There is something irresistibly magnetic about the
playground outside Sophie’s preschool.
It’s not just Sophie. I can hear
each child as they cross the threshold out into parking lot, begging, “Can I
pleeeeese go on the playground? Just for
eight minutes?”
They have learned to ask for small and unusual amounts of
time, the way the homeless might ask you for 13 cents, so you wind up giving a
dollar.
I am weak. Each day I
give the dollar when I go to pick her up.
Sophie knows all the angles:
“But look! [Insert
name of her best-friend-of-the day] is there!
Oh pleeeeeese?”
“Everyone else is on the playground, why can’t I go?”
“I barely got any time on the monkey bars today.”
Etc.
I really really try not to operate from a place of
guilt. But sometimes, okay most days, I
fail. Only the rain deters us.
We pass through the clanging metal gate, Sophie bolts to
join her friends and I join the other parents who have been suckered into their
8 minutes on the playground. We stand there
sweating, in heels and sweaters that kept us warm in our air-conditioned
offices that afternoon.
Sophie is swinging from the money bars, “Watch this!” she
calls skipping to every other bar, her tiny tan biceps popping out all over the
place. I watch. “Watch this!” she calls again, as she does
each time she makes another pass over the bars, “This time gripping the long
bars on the outsides, shifting inch-by-inch, her legs swinging madly from side
to side, like a pendulum. I watch. Sophie and her friends have discovered a
thousand ways to traverse this flat metal ladder. Their hands are calloused. Their bodies are wiry and compact—the envy of
even the fittest among us, who run miles and miles each week and still cannot
attain what they do in pleasure and play.
Another child hops onto the monkey bars on the opposite
side.
At this stage, I prefer to let Sophie handle the majority of
her own playground negotiations. But, with
other parents around, I feel a particular obligation to make sure that Sophie
is taking turns, and not bogarting the monkey bars, as she is wont to do.
“Let, Anastasia have a turn,” I tell Sophie.
“Okay, Mom,” she said, swings across two bars (To defy
me? To taunt Anastasia? Because she wants to?) and hops down.
“Can I have my snack?”
I pull out the handful of goldfish she has persuaded me to
bring out onto the playground.

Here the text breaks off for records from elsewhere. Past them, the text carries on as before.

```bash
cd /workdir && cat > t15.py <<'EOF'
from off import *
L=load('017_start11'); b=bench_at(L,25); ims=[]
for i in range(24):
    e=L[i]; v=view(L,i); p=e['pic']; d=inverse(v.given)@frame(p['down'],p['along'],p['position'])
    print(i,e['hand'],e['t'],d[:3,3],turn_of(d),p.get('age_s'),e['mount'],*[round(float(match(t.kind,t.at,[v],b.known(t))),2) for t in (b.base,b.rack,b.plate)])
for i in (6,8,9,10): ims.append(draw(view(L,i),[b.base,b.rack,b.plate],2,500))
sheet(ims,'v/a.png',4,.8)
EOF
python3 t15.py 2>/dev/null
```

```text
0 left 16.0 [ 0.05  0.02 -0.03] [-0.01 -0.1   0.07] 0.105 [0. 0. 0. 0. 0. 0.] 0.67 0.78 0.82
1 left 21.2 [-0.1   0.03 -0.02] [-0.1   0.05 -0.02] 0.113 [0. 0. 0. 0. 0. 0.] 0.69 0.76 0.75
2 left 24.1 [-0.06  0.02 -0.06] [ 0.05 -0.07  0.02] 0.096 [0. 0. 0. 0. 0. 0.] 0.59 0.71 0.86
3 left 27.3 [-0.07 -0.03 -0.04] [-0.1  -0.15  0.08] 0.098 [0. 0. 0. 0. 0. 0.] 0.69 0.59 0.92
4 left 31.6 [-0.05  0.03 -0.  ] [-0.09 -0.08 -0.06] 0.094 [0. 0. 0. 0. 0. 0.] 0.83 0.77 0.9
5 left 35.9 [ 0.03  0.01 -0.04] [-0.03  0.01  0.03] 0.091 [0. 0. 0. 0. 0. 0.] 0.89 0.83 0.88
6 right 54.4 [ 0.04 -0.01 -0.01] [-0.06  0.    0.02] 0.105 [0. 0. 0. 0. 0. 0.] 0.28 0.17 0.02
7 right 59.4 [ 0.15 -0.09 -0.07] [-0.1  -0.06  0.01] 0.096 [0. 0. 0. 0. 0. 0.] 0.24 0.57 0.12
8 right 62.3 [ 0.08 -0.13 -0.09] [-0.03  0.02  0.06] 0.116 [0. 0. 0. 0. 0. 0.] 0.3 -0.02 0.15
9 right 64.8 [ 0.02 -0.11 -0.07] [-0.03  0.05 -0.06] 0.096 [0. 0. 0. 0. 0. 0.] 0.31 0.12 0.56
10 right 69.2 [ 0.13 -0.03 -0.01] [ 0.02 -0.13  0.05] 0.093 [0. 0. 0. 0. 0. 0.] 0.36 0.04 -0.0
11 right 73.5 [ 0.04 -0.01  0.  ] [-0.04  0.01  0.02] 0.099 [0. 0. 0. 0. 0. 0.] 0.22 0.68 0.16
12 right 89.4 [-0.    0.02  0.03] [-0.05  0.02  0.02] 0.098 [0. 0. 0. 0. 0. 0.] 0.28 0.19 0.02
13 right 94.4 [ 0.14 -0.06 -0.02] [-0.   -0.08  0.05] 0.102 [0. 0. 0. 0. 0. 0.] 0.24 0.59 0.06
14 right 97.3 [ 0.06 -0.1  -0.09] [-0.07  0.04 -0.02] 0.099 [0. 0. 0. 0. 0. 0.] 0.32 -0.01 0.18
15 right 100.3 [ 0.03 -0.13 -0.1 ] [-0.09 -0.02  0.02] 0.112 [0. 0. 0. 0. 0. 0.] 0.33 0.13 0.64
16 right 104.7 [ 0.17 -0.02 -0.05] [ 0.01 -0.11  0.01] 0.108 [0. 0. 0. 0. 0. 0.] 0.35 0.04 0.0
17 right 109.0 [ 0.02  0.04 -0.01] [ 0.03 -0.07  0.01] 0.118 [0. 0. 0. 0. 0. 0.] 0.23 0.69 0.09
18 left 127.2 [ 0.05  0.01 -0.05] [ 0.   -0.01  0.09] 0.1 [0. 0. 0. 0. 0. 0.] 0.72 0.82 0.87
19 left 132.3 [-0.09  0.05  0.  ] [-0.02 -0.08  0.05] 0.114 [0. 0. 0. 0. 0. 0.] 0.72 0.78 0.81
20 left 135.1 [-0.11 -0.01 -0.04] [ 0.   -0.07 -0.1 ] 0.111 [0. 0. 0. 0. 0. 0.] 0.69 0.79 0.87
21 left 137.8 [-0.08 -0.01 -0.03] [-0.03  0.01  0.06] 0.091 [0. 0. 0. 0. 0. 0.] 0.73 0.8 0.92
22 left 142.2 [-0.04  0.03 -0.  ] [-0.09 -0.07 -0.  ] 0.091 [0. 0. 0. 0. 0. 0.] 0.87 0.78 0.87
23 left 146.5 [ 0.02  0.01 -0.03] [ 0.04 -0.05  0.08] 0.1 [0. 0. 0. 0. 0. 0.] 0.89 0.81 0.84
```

Instantly
Anastasia is at her side.
“Sophie?” she says with the lisp of a younger child, “can I
have some?”
Sophie crinkles the bag and pulls it closer to her.
“Sophie,” I warn, “ask her mother if it is okay, and if so,
share a few with Anastasia.”
“No. It’s my
snack.” Begin scene.
“It is not nice to be eating in front of someone and keeping
it all to yourself. You can spare a
few.”
“It’s okay,” the other mother says, “we’re about to go have
dinner.” She is trying to smooth things
over. But I have asked Sophie to do this
thing and she is unyielding, so now I’ve dug my heels in too.
“She can share a couple,” I say.
Meanwhile, Sophie is scarfing down as many gold fish as she
possibly can. Her mouth is full, and slivers
of orange cracker, shoot through the air as she announces, “I’m almost done.”
“Give her one. NOW.” I
am using my I-Mean-Business voice.
Sophie ceremoniously takes a bite of her second-to-last
goldfish and hands Anastasia the other half.
“Sophie! That’s not
what I meant!” Now I’m pissed.
“What? I’m sharing like you said mom.”
“That is not sharing.
No one wants a half-eaten goldfish straight from your mouth.”
And as I am uttering these words, she takes the very last
goldfish and pops it into her glutted maw.
“Okay, Soph. Since
you can’t be generous with your friend, I’m not feeling terribly generous
myself. It’s time to go home.”
“NO! “
“Yep. It’s time.”
“I did share! You saw
me share!”
I am hearing the words “disengage” in my head, but it’s
overridden my need to teach this kid a lesson.
“That was not sharing.
How would you like it if you asked to share a snack with me, I took a
bite out of it any only gave you an itty-bitty piece.”
“But it was MINE!” Sophia wailed.
Platitudes are one of several educational strategies Sophie’s
school employs to foster emotional intelligence. “Sharing is caring,” is one such saying that
is drilled into the children by their teachers. At home, during play dates, I hear it tossed
back and forth between Sophie and her preschool pals as a weapon. It is the warning, the reminder that comes
before a righteous reclaiming of an item, “Leah, sharing is caring [grab marker].” And, of course Sophia uses it when it works
to her advantage. “Sharing is caring,”
she informs me, when I have a delicious chunk of homemade granola in my
hands. “Sharing is caring,” she reminds
me when she wants me to hand over a bowl of popcorn during a movie. But when it comes to Sophie being generous
with what she’s got, Sharing is excruciating.
At least it is right now.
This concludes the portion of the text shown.